The ruins of TILAURAKOT, 24km west of Lumbini, are believed to be the remains of ancient Kapilvastu, seat of the ancient Shakya kingdom and the childhood home of Prince Siddhartha Gautama. Tilaurakot gets far fewer visitors than Lumbini, yet its ruins are at least as interesting, and its history arguably even more so. Shaded by mango, kusum and karma trees, they have a serenity that Lumbini has begun to lose.

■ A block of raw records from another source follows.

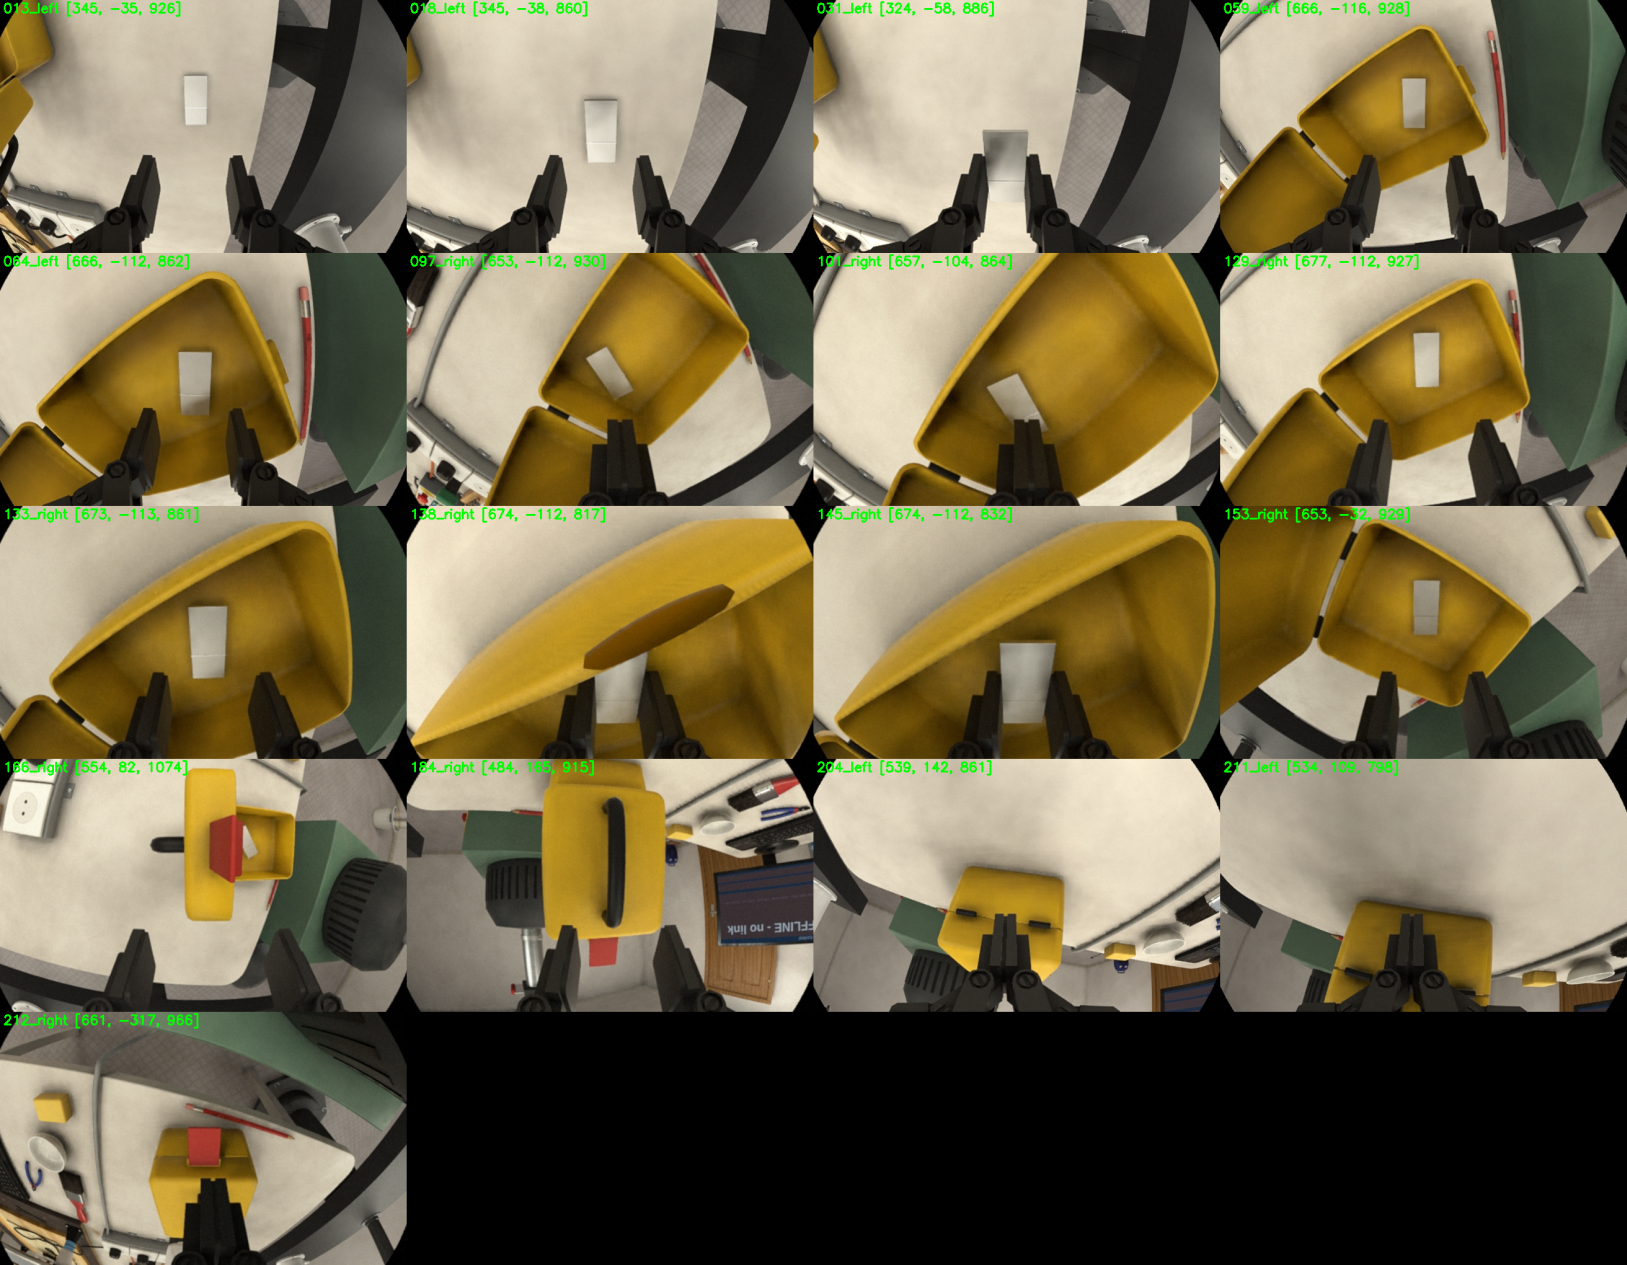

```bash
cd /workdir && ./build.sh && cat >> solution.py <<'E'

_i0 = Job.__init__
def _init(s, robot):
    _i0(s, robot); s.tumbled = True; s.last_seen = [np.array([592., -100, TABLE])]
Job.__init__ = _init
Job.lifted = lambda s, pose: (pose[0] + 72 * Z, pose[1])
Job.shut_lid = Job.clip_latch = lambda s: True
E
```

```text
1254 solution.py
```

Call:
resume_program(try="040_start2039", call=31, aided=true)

The remains include a couple of stupa bases, thick fortress walls and four gates. Looking out across the ruins from the eastern gate could hardly be a better opportunity for a moment’s meditation, as it’s said to be from here that the Buddha walked out on nearly thirty years of princely life to begin his search for enlightenment. It’s doubtful this is literally the ruins of the palace of King Suddhodana, the Buddha’s father, for the style of bricks used isn’t thought to have been developed until the third century BC, but it may well have been built on top of it; assuming the earlier structure was made of wood, no trace would remain. Indian archeologists argue that Piprahwa, just south of the border, is the true site, but excavations at Tilaurakot in 2000 uncovered potsherds and terracotta beads contemporaneous with Buddha’s lifetime, helping to corroborate the Nepali claim. A new Anglo-Nepali excavation team started work in 2011, and should help to further clarify matters.